Fabrication of a durable superhydrophobic surface with corrosion resistance on copper

In order to fabrication a durable superhydrophobic surface with corrosion resistance, we have constructed a copper oxide layer with a hierarchical structure in situ on the copper surface by using a chemical treatment. The corrosion resistance and superhydrophobic durability of the surface are enhanced due to the chemical stability of the oxide and the stability of the hierarchical structure. The surface morphology, composition and phase structure were characterized by SEM, EDS, XPS, FT-IR and XRD. The superhydrophobicity of the surface was investigated by wettability tests. The superhydrophobicity durability was investigated by acidic and alkaline solution contact angle test, water immersion test, and UV irradiation test. Electrochemical tests were conducted to examine the potentiodynamic polarization curves and electrochemical impedance spectra to investigate the corrosion resistance of the superhydrophobic specimen. The experimental results are as follows. The oxide formed by chemical treatment is CuO. In the oxide layer, the nano-needles are aggregated into bundles, and the bundles are intertwined with each other to form a stable pyramidal hierarchical structure.
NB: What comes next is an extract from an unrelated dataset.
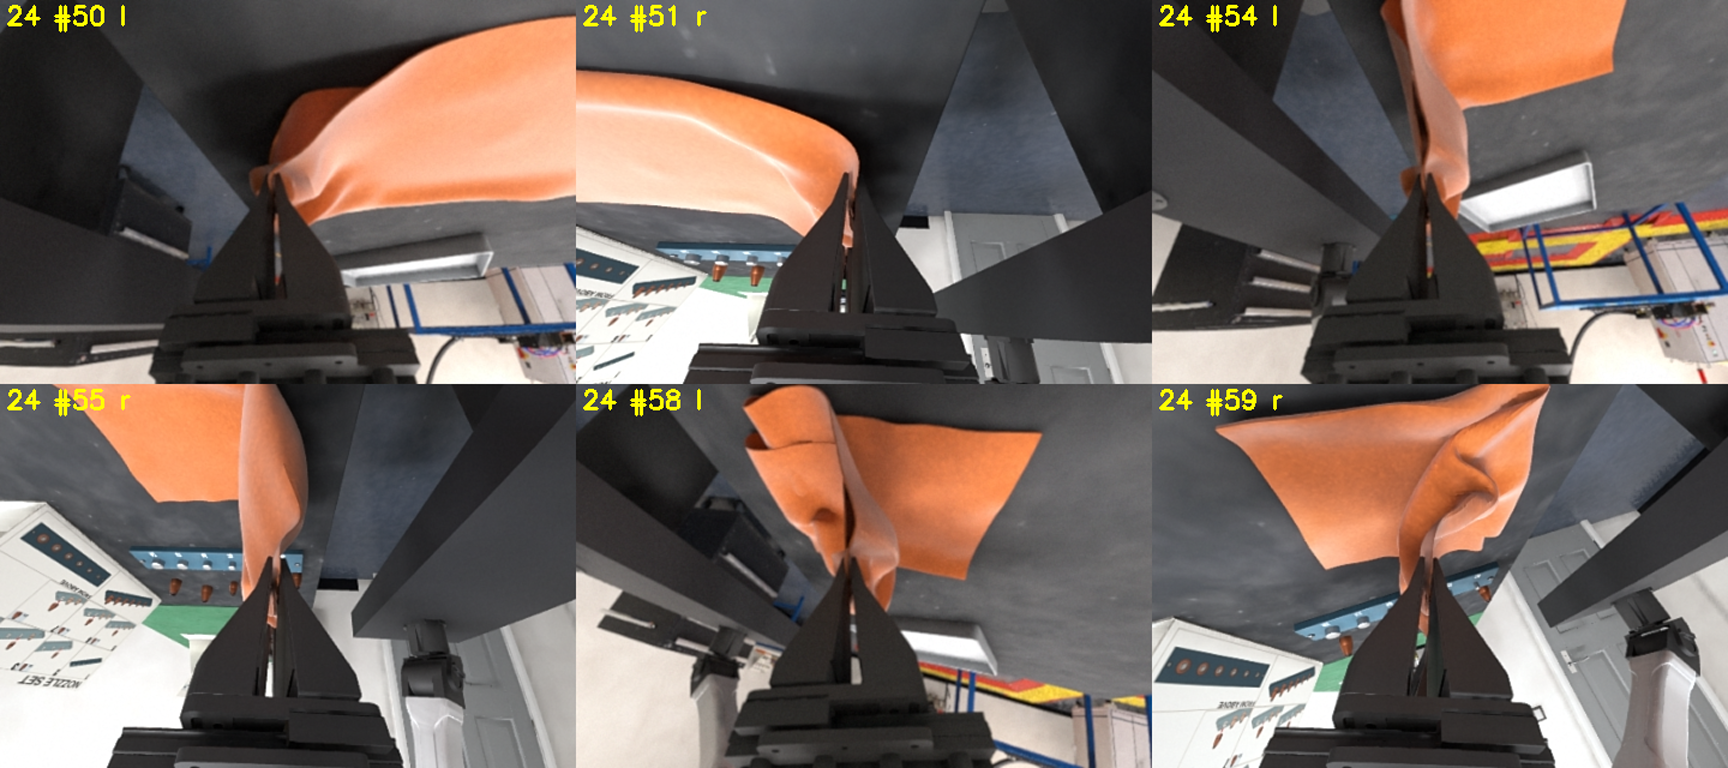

The superhydrophobic surface has a water contact angle of 160 degrees and a sliding angle of less than 2 degrees. The superhydrophobic surface is chemically stable. The contact angle is greater than 150 degrees for both acidic and alkaline test liquids. The superhydrophobic surface retains its hydrophobicity for a long time when immersed in water. After 20 days of exposure to UV light, the surface remains superhydrophobic. The superhydrophobic specimen has a low corrosion rate and high impedance. The superhydrophobic surface is corrosion resistant and can provide corrosion protection to the substrate.